An excellent middle-grade supernatural mystery about family, friendship, and ghosts.

Twelve-year-old Amy is unhappy about always having to babysit her developmentally disabled eleven-year-old sister Louann, which means she doesn't get any alone time with her own friends. (It also means Louann doesn't get to have her own friends, though this isn't something Amy realizes yet.)

After a last-straw incident, Amy ends up staying over with her aunt Clare so she and Louann can get a break from each other for a little while. Amy and Aunt Clare have barely met, as Aunt Clare only recently moved into the neighborhood to stay at the previously vacant old family house until she gets a new job and can move back to the city. To Amy's delight, there's a dollhouse in the attic which is a perfect replica of the old house - complete with dolls of her deceased grandparents, Aunt Clare as a teenager, and Amy's father as a little boy.

Aunt Clare hates the dollhouse to the point where she doesn't even want to talk about it. The other thing no one in the family wants to talk about? What exactly happened to their grandparents. This gets extra awkward when Amy realizes that the dolls seem to be moving around by themselves...

A fast-paced, fun, spooky book with good family dynamics. Louann and Amy's relationship is central to the book, as is the dysfunctional position their parents have put them in by infantilizing Louann and not letting either her or Amy have their own independent lives. The mystery of what's going on with the dollhouse and why goes some way toward explaining why their parents are like that, and a long way toward explaining why Aunt Clare is the way she is.
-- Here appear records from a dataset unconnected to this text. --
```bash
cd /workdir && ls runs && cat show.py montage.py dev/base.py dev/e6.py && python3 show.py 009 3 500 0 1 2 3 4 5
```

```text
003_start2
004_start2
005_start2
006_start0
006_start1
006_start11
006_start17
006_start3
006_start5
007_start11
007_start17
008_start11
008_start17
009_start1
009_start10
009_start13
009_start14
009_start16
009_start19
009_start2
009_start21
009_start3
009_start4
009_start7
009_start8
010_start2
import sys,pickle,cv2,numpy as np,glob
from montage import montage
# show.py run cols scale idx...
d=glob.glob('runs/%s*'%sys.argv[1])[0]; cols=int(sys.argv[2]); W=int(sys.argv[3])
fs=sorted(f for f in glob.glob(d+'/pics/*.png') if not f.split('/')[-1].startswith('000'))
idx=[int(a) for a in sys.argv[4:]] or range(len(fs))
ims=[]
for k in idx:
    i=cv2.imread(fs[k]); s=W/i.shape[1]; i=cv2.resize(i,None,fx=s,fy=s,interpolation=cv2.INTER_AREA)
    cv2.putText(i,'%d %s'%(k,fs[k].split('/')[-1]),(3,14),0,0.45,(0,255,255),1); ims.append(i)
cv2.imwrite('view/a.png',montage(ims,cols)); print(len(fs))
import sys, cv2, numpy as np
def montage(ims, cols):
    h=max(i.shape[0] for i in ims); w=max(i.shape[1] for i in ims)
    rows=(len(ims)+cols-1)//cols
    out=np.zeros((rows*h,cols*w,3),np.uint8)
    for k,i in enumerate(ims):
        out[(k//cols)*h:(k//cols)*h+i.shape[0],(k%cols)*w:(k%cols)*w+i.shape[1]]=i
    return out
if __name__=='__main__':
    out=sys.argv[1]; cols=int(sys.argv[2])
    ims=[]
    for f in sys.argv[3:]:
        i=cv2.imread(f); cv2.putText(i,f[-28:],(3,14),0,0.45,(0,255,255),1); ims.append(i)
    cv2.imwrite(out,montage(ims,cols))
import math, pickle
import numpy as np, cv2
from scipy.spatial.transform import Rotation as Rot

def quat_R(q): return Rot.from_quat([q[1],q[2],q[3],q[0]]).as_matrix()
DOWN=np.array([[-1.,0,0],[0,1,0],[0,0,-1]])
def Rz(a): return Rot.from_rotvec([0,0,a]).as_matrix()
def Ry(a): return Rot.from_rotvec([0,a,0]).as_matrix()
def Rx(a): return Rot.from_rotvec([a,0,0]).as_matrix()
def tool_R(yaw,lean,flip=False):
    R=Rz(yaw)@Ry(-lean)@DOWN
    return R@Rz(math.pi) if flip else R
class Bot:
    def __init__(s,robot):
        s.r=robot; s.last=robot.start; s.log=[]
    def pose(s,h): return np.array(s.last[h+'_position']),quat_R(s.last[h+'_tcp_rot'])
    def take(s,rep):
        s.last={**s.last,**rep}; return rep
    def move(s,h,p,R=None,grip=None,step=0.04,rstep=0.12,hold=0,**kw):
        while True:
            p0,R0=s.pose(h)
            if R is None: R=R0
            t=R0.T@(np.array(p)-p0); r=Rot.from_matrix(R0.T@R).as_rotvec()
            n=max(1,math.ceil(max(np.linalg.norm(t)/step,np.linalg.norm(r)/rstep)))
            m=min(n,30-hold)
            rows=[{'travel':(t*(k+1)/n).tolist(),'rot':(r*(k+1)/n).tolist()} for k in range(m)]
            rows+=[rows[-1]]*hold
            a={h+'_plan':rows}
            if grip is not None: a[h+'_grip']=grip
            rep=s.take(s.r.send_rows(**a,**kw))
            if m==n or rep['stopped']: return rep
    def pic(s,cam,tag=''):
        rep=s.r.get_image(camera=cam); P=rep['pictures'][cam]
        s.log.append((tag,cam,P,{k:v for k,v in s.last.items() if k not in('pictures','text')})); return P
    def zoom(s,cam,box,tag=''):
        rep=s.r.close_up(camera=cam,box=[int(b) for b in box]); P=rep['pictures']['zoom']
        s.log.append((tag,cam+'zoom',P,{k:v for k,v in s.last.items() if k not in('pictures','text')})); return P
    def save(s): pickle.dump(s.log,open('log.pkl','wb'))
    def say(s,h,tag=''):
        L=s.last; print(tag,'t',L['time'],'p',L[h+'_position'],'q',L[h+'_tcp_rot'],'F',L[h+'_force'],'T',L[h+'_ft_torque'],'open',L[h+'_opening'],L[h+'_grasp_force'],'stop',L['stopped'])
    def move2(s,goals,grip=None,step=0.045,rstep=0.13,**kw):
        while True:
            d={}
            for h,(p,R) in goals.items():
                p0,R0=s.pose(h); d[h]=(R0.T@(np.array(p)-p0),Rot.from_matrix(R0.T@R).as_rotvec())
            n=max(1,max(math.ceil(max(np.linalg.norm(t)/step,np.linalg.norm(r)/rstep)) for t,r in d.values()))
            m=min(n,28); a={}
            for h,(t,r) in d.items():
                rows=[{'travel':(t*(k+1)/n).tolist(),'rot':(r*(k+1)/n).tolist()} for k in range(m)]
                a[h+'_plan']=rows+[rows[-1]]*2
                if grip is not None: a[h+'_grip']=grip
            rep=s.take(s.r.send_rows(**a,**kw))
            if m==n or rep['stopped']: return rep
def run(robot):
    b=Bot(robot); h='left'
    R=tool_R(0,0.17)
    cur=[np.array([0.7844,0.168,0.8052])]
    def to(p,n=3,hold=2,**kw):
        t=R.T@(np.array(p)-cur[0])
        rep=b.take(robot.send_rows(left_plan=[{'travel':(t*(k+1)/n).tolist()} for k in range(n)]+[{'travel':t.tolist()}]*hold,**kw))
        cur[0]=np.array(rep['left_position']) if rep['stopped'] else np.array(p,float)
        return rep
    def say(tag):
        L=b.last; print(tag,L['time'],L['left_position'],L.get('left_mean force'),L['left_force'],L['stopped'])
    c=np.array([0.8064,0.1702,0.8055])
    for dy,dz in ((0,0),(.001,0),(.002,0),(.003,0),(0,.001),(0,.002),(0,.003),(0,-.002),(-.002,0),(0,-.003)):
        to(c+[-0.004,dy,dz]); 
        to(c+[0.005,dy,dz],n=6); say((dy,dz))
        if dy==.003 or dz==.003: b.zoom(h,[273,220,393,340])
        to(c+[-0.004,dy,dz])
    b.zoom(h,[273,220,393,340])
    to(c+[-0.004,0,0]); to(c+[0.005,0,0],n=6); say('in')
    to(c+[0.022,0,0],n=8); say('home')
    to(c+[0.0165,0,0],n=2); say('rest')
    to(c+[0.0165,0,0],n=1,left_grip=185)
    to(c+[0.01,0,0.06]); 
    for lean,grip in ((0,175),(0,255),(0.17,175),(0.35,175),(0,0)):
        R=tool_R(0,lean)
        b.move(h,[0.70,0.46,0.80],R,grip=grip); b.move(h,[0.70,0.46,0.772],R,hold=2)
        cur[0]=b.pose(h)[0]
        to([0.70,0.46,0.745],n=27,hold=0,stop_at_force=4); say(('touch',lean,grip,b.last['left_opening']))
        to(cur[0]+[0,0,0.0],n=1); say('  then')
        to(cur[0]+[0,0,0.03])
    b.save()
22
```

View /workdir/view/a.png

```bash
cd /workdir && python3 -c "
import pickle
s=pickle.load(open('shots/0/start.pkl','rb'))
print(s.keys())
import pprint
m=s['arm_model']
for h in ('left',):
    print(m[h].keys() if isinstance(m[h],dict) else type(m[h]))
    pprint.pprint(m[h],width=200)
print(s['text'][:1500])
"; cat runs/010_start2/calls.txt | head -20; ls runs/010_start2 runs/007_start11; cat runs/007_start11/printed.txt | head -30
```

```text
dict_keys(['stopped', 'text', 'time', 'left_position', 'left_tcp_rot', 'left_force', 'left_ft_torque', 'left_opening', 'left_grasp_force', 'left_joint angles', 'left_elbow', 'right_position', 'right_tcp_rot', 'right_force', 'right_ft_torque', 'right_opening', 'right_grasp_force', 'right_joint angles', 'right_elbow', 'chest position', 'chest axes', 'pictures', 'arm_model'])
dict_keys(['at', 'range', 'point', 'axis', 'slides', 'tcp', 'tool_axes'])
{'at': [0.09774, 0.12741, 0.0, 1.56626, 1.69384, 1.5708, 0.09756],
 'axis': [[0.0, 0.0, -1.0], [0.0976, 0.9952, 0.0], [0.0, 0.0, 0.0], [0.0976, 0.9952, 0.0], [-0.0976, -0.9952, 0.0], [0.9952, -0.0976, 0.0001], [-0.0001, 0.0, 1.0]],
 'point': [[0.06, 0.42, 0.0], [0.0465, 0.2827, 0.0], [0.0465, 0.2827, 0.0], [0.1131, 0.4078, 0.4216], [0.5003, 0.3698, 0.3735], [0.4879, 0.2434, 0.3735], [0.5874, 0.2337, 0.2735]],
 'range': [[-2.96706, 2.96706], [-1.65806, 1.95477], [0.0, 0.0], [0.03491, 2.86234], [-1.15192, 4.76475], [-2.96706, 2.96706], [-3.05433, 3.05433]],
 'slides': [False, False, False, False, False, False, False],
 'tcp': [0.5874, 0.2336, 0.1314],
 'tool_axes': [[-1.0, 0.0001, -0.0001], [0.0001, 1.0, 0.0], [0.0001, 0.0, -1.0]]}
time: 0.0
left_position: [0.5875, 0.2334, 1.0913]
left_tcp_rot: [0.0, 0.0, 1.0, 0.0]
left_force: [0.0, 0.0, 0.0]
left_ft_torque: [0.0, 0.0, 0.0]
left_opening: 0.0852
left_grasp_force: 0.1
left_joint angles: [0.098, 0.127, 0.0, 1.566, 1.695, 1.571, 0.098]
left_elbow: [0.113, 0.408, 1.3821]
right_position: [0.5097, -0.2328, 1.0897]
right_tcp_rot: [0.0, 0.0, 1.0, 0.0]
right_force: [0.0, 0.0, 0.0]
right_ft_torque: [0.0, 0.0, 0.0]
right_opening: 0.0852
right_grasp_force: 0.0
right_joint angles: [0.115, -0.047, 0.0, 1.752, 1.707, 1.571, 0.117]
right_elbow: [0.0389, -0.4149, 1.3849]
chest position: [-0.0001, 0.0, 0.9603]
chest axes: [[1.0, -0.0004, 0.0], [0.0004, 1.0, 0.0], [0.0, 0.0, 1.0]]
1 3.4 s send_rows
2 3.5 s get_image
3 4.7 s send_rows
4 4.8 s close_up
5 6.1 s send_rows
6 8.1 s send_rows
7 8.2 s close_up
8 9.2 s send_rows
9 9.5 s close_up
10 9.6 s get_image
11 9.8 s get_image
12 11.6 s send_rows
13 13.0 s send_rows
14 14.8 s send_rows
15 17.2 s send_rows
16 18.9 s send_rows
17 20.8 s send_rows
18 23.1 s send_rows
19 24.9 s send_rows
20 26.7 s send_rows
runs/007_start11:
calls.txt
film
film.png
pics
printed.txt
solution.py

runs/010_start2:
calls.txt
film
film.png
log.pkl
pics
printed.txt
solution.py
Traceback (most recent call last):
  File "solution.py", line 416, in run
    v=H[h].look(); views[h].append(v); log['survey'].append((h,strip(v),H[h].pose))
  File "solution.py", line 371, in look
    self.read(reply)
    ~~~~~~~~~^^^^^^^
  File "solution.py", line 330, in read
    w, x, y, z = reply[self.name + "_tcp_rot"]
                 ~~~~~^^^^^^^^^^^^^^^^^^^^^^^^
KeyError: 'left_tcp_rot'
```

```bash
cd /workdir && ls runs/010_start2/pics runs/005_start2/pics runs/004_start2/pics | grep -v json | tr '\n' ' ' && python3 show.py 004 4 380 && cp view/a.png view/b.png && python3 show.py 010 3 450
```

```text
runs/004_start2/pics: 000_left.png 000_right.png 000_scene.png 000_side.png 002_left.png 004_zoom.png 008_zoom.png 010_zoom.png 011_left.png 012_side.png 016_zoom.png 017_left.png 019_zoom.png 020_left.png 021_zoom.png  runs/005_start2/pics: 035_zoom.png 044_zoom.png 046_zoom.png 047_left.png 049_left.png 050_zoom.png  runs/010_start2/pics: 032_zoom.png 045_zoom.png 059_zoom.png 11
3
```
More importantly, it catalyzes a positive change in Amy and Louann's relationship, as well as their individual relationships with other people, when the two of them first have to function separately for the first time in their lives, then have to figure out the haunted dollhouse together.

This is not a "disabled people are magical" book - Louann and Amy have different strengths that help them deal with the supernatural, without that trope coming into play at all. The book does contain depictions of ableism but they're not endorsed by the author.

Thanks, [personal profile] mildred_of_midgard!

Two Brooklyn kids meet a friendly plumber and a black-and-white cat, find a set of unusual magical items - a folding ladder and a pencil - and use them to have adventures. The ladder can transport them to other places (conveniently, it shrinks when folded), and whatever the pencil writes becomes reality for the thing it's written on - so you can write "sardine" on a banana peel to feed a cat (but you need to write "canned" if you don't want it to be alive), or 3" on your arm to shrink yourself to the size of a mouse (not wise when you're around a cat).

Ruth Chew's books are the ultimate in translating childhood imaginary games into fantasy books, as far as I'm concerned. They take me straight back to the good parts of my pre-internet childhood, when I imagined walking around on the ceiling, shrinking to explore my house or garden at mouse-size, or being able to conjure up a box of my favorite cookies. In her books, kids get to do exactly that. They have just enough danger and tension to be exciting, but the overall atmosphere is curiosity, adventure, exploration, and delight.

My favorite part of this one is when the mouse-sized kids dive into the neighbor's aquarium and explore it. The illustration is incredibly charming.



Available on Kindle as part of this collection:

A brother and sister notice strange goings-on in the previously unoccupied garden next door, and decide to investigate. What follows is an utterly delightful cavalcade of wish-fulfillment, humor, small-scale adventure, and charm, as they fly on magical sunflower petals, shrink to the size of ants, and confront a dragon.

If you, like me, read this book about thirty years ago and have been trying to remember it ever since, it's the one with the magical mint leaves and the shrunken kids stuffing themselves on chocolate cake crumbs.

An absolute delight, one of Chew's best. The illustrations are completely magical. I especially like Susan dangling from a weed to get the attention of the cat menacing her brother, the cat's eyes crossing as she tried to focus on the girl jumping on her nose, and the salamander-like dragon.

The Witch's Garden is included in a collection with two other Chew books. I haven't read The Witch's Cat but The Witch's Buttons is great.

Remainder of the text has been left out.